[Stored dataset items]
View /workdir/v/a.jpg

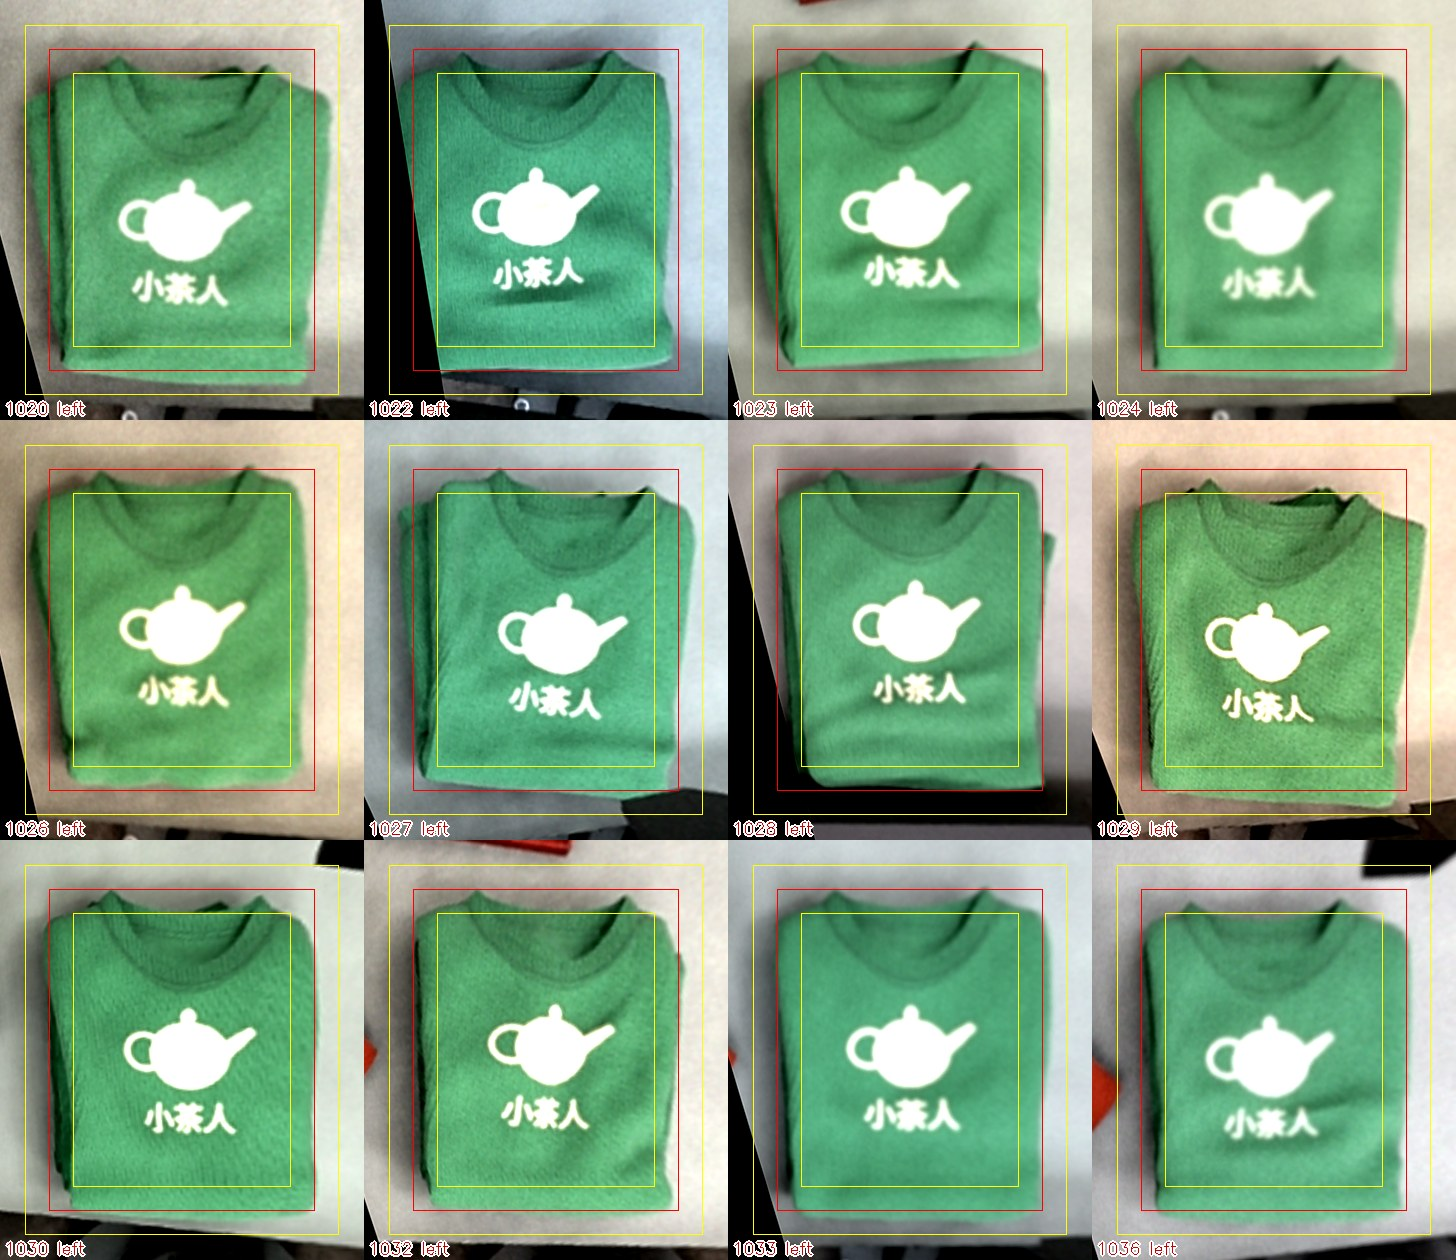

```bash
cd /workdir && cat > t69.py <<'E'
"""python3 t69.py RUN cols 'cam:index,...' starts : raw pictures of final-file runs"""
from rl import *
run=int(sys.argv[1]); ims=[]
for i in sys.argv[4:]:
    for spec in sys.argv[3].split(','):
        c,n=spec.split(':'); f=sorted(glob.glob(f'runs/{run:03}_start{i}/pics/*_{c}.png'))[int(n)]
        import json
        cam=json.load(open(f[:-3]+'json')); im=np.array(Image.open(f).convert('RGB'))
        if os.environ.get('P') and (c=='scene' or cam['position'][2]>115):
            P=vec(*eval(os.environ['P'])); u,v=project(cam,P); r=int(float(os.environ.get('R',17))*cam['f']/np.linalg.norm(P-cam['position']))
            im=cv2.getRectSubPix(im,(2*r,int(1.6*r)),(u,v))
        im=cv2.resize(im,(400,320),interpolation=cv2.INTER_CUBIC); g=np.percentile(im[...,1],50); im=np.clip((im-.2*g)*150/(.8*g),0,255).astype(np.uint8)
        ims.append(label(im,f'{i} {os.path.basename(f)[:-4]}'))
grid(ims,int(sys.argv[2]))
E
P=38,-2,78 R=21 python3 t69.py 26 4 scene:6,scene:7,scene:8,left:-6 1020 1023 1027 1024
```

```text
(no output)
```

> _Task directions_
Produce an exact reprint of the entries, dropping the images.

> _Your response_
View /workdir/v/a.jpg


```bash
cd /workdir && cat > t69.py <<'E'
"""python3 t69.py RUN cols 'cam:index,...' starts : raw pictures of final-file runs"""
from rl import *
run=int(sys.argv[1]); ims=[]
for i in sys.argv[4:]:
    for spec in sys.argv[3].split(','):
        c,n=spec.split(':'); f=sorted(glob.glob(f'runs/{run:03}_start{i}/pics/*_{c}.png'))[int(n)]
        import json
        cam=json.load(open(f[:-3]+'json')); im=np.array(Image.open(f).convert('RGB'))
        if os.environ.get('P') and (c=='scene' or cam['position'][2]>115):
            P=vec(*eval(os.environ['P'])); u,v=project(cam,P); r=int(float(os.environ.get('R',17))*cam['f']/np.linalg.norm(P-cam['position']))
            im=cv2.getRectSubPix(im,(2*r,int(1.6*r)),(u,v))
        im=cv2.resize(im,(400,320),interpolation=cv2.INTER_CUBIC); g=np.percentile(im[...,1],50); im=np.clip((im-.2*g)*150/(.8*g),0,255).astype(np.uint8)
        ims.append(label(im,f'{i} {os.path.basename(f)[:-4]}'))
grid(ims,int(sys.argv[2]))
E
P=38,-2,78 R=21 python3 t69.py 26 4 scene:6,scene:7,scene:8,left:-6 1020 1023 1027 1024
```

```text
(no output)
```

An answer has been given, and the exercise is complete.